Higher volumetric productivity is contributing to smaller scale manufacturing. In addition, noted Whitford, volume demand is decreasing, with emerging products such as personalized medicines with companion diagnostics targeted to screened populations, and cancer vaccines generally required in substantially smaller amounts.
Another trend described by Whitford is “scaling out” instead of scaling up, also known as distributed manufacturing. Instead of running one 10,000 L batch, a company might opt to run five 2,000 L reactors in parallel.
Among values inherent in this flexibility, this minimizes the potential loss if one batch were to become contaminated or unusable for some other reason. Single-use systems also simplify geographic distribution of manufacturing capacity. To duplicate a facility in another location would require only purchase of the same devices and transfer of the process, whether to an adjacent building or another country.
Manufacturers of single-use devices are pursuing R&D to create new, cleaner materials for single-use products and new ways of producing these materials. For example, Paul Killian, Ph.D., senior scientist at EMD Millipore, described research under way on new methods for sterilizing single-use materials that would reduce the amount of leachables created. At present, most single-use systems are gamma-irradiated, a process that generates small oxygenated compounds that contribute to the leachables load.

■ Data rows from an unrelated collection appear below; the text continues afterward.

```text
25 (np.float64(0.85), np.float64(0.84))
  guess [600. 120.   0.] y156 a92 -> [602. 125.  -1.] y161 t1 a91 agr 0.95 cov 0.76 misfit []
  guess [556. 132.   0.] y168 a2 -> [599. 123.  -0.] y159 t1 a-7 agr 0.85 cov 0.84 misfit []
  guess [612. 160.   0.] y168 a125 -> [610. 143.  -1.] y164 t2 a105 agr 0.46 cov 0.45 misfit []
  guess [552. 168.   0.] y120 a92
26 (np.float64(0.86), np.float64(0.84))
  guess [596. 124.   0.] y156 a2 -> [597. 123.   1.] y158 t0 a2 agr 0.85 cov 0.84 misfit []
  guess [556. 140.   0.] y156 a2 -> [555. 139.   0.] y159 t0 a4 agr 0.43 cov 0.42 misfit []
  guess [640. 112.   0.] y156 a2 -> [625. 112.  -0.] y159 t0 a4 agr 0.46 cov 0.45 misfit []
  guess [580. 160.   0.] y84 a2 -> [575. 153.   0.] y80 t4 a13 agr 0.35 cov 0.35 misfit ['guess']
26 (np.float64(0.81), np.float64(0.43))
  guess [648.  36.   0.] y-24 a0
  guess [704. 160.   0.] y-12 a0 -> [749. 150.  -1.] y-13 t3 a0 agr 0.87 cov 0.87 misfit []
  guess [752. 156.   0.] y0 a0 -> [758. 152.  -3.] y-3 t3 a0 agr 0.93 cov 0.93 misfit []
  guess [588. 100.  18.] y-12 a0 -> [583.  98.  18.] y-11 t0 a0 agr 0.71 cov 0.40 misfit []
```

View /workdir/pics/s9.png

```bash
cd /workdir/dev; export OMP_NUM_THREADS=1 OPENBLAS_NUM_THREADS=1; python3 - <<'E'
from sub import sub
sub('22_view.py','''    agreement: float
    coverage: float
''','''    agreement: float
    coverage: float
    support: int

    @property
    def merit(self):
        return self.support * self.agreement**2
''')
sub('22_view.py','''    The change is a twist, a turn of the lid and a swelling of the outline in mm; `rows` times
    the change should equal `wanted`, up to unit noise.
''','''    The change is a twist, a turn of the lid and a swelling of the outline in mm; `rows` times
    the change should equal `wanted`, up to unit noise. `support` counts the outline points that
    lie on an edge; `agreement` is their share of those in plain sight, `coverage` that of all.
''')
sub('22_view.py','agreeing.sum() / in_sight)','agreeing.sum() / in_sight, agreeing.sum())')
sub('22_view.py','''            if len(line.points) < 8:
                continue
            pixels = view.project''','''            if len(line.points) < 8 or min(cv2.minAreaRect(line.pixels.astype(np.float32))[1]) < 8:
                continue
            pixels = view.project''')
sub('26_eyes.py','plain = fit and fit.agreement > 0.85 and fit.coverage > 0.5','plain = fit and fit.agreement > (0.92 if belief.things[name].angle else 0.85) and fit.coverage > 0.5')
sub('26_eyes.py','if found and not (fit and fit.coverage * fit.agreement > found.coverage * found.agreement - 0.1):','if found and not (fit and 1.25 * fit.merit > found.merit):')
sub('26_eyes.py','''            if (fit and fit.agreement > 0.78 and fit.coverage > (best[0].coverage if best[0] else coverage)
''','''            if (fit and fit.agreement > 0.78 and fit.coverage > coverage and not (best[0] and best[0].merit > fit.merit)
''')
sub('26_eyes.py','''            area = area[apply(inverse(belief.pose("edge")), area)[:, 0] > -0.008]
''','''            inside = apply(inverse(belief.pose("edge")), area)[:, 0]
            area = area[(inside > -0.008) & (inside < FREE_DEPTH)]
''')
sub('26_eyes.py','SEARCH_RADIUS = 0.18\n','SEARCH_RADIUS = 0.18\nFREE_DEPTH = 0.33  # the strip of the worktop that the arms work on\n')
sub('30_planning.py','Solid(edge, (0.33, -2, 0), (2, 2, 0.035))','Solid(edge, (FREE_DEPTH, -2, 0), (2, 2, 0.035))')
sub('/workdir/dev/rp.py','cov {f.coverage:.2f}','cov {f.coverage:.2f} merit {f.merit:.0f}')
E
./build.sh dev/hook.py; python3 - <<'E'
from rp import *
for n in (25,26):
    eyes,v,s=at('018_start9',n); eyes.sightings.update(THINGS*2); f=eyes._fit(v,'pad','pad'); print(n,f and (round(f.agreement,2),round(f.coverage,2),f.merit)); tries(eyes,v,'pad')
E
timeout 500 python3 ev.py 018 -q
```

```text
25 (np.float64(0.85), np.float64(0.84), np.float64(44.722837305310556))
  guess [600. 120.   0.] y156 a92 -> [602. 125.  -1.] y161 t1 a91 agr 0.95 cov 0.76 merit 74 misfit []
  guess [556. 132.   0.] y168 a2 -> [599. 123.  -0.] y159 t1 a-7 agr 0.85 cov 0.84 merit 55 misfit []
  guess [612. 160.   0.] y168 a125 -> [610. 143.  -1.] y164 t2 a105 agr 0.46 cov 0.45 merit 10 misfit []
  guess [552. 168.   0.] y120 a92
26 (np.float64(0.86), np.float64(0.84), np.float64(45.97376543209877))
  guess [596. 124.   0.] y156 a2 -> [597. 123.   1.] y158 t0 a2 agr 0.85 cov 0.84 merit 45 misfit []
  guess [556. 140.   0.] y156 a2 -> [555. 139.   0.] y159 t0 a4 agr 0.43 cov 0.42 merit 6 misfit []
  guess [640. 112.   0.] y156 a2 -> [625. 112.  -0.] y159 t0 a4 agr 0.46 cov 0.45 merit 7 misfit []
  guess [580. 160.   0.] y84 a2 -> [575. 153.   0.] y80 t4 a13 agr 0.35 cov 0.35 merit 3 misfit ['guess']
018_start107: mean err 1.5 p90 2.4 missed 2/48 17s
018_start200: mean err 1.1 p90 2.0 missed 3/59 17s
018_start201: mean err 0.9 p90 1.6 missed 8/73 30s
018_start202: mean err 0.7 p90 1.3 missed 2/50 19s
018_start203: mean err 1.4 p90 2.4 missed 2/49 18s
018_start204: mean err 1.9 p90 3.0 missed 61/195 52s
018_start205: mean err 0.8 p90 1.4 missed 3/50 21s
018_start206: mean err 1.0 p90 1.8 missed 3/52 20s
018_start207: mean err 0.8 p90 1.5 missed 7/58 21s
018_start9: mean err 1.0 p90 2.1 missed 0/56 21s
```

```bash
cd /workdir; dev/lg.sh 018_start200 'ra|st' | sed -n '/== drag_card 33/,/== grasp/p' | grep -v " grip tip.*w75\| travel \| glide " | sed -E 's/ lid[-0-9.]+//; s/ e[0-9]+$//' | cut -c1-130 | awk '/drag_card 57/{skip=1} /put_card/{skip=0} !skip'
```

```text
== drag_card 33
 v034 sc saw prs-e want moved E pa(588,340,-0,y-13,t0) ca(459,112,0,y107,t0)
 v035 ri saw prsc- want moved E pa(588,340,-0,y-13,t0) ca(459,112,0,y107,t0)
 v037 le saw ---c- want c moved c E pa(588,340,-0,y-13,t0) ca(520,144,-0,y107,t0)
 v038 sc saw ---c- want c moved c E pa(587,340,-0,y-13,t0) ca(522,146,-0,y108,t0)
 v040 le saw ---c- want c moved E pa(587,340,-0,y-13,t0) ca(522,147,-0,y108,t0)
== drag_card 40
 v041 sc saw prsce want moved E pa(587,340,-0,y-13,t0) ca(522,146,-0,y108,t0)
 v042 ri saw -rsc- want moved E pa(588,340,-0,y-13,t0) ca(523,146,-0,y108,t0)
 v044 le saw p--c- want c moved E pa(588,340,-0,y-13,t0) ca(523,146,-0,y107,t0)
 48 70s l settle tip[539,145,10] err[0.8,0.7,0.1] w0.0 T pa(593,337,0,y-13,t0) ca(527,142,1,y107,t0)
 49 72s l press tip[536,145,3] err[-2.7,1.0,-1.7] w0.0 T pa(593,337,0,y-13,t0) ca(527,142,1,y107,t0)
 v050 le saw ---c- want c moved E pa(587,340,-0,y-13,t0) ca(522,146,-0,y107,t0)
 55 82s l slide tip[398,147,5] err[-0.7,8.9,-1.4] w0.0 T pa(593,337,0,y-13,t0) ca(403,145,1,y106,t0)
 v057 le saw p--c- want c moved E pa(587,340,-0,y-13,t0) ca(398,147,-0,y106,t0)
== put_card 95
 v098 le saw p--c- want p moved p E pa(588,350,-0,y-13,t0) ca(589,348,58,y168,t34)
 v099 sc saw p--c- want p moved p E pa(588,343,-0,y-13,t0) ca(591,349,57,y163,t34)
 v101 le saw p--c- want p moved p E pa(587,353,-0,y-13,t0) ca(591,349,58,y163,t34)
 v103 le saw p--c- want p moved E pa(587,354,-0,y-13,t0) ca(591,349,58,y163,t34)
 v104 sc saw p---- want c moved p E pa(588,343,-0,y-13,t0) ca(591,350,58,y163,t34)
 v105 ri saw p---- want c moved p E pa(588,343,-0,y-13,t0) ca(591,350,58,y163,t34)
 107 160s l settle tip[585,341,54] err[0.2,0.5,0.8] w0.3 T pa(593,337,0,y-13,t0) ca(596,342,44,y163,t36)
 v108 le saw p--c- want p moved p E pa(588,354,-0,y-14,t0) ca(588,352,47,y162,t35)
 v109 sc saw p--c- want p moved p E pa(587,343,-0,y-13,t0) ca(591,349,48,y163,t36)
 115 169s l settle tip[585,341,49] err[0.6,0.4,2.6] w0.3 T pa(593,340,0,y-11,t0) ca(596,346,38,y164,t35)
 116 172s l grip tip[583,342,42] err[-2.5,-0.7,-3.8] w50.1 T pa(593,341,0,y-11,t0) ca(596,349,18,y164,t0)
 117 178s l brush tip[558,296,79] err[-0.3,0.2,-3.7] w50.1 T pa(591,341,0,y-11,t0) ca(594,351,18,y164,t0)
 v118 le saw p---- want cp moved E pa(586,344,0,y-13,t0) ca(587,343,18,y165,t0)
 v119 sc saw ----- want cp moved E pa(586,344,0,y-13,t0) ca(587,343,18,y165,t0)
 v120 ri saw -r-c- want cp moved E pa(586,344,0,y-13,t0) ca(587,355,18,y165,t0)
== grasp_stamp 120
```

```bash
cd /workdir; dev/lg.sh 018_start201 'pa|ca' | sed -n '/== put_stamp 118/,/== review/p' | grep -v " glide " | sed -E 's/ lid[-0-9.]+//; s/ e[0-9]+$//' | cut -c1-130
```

Raising the ceiling for “large-scale” processing in single-use bioreactors from 1,000 L vessels to the new generation of 2,000 L vessels has expanded the utility of single-use systems for commercial-scale batch production. Sartorius Stedim Biotech plans to introduce a 2,000 L scale single-use bioreactor in 2013. Davy De Wilde, director of marketing for fermentation technologies for the company does not anticipate any volume increase beyond that.
“Improved cell strains, media, and process conditions have led over the past years to a significant increase in product yields per volume,” he says. “This enables the industry today to reach their required product volumes already at 1,000 L or 2,000 L scale, while previously required bioreactor volumes were up to five times higher.”
This is helping to drive uptake of single-use systems overall, according to Alison Rees-Manley, fermentation application specialist at Sartorius Stedim Biotech.
Other factors contributing to the increase in adoption of single-use bioreactors, in De Wilde’s view, are reduced cost of ownership and increased flexibility, thus allowing users to switch more easily between processes and to increase capacity rapidly due to reduced lead times and utility requirements.
User needs are a critical driver of technology and product development, and in response Sartorius Stedim Biotech plans to introduce a point-of-use integrity test for single-use bioreactor bags, beginning with a test for its bioreactors up to the 200 L system by the end of 2012 and shortly followed by tests for bags up to 1,000 L.